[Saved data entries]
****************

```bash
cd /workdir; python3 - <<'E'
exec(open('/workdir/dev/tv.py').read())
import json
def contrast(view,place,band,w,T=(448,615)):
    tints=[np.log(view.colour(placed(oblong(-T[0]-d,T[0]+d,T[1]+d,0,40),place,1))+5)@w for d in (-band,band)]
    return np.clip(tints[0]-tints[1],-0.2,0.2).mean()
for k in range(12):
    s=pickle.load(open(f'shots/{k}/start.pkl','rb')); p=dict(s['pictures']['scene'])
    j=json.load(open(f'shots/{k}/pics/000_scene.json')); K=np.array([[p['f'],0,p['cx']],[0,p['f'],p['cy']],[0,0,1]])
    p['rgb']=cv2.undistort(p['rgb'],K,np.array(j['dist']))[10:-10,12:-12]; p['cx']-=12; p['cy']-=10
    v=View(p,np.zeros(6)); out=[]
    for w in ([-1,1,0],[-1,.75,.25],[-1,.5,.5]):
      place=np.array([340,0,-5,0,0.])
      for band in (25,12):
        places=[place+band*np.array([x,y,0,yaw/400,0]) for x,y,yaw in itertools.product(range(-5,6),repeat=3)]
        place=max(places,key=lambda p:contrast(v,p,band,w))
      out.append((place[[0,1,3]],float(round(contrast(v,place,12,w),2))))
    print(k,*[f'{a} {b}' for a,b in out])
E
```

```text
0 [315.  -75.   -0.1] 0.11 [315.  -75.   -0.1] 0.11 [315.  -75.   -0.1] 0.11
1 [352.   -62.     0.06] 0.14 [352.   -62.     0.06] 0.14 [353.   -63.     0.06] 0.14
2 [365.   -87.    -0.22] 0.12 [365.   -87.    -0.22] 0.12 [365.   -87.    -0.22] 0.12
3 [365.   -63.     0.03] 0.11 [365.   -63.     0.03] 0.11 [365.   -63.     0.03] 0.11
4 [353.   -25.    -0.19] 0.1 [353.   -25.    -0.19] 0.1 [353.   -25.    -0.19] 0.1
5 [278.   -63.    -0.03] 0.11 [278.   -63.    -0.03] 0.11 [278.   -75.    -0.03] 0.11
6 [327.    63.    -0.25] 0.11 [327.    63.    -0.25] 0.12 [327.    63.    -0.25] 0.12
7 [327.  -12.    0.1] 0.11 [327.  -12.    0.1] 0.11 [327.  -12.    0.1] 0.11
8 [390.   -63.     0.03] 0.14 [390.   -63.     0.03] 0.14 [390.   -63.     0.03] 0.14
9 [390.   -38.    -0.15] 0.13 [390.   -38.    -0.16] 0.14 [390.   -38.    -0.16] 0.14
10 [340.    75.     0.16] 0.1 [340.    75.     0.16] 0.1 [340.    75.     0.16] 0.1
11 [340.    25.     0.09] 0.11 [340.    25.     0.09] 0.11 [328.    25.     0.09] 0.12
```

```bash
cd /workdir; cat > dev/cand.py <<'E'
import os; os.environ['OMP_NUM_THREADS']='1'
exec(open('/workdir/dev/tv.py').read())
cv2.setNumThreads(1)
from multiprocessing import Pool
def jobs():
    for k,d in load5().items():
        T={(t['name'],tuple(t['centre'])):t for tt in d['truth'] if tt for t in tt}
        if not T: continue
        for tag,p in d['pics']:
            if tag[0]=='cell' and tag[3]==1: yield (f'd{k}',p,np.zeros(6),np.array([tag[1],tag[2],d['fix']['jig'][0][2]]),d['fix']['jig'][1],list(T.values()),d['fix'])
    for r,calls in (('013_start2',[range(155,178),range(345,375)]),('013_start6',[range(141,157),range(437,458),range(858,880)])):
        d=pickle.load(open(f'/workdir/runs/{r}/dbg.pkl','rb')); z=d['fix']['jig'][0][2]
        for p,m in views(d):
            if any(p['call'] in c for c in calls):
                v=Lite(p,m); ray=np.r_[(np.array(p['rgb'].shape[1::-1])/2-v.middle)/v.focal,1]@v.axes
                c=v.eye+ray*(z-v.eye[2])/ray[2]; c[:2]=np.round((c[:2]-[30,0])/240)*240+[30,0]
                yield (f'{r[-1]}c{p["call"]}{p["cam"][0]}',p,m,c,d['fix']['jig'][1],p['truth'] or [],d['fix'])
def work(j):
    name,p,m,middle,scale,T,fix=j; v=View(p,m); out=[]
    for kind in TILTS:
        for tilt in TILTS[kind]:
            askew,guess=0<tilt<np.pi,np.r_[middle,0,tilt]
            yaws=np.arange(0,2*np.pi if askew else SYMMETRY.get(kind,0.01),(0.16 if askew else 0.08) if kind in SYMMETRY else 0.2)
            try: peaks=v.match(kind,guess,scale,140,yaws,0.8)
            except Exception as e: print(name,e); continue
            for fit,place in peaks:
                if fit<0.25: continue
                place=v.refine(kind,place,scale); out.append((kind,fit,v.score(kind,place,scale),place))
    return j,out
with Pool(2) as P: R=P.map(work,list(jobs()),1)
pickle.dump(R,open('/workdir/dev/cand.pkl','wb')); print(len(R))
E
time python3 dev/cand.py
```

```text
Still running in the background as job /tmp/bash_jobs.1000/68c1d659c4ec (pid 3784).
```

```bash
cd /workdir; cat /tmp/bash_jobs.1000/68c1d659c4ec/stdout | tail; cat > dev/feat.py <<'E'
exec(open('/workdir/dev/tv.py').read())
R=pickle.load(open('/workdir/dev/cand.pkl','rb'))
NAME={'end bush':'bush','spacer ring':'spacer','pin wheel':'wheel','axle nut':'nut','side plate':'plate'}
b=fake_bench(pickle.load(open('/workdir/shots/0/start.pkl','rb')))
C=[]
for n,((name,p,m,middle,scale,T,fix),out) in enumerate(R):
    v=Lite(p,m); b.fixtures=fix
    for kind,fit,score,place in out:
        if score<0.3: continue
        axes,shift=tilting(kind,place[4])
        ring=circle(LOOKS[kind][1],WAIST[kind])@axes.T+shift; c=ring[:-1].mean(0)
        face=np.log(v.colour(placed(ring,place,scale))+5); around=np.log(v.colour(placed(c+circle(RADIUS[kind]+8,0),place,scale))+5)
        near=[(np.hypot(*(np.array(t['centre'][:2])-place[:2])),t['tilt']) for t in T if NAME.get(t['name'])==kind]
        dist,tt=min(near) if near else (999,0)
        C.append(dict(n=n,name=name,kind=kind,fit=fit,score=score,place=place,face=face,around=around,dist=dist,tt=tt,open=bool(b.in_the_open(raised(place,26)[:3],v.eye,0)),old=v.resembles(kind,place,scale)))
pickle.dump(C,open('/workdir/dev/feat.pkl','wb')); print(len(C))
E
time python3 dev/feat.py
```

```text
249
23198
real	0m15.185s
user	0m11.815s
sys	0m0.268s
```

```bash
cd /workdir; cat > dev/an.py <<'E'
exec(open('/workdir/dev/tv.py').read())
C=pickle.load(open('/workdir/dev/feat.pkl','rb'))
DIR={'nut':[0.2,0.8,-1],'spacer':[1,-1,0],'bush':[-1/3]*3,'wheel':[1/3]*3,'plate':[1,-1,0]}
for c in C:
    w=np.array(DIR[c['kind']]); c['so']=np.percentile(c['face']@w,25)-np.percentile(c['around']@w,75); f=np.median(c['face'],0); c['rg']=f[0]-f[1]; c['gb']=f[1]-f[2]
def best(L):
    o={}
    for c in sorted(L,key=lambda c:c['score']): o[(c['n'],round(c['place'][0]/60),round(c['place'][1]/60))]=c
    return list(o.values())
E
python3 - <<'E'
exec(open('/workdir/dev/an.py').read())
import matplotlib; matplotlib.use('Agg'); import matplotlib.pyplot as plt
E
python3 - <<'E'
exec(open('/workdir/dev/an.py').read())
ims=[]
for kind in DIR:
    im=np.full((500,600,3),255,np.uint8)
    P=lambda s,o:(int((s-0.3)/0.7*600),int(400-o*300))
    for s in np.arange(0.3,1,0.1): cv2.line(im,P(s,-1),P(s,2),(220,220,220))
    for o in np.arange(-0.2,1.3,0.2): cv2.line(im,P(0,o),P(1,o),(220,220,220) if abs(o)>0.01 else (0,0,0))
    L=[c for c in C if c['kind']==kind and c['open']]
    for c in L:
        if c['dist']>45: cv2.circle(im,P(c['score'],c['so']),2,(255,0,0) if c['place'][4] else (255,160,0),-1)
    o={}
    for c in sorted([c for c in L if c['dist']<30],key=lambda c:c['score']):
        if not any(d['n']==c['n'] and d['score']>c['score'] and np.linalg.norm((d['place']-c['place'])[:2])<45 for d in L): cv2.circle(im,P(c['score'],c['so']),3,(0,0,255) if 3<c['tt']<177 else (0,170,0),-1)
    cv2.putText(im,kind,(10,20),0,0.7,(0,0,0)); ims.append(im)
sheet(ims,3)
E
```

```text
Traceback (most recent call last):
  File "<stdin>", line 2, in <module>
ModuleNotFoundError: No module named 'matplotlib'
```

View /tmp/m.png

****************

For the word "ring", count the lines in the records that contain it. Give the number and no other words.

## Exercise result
3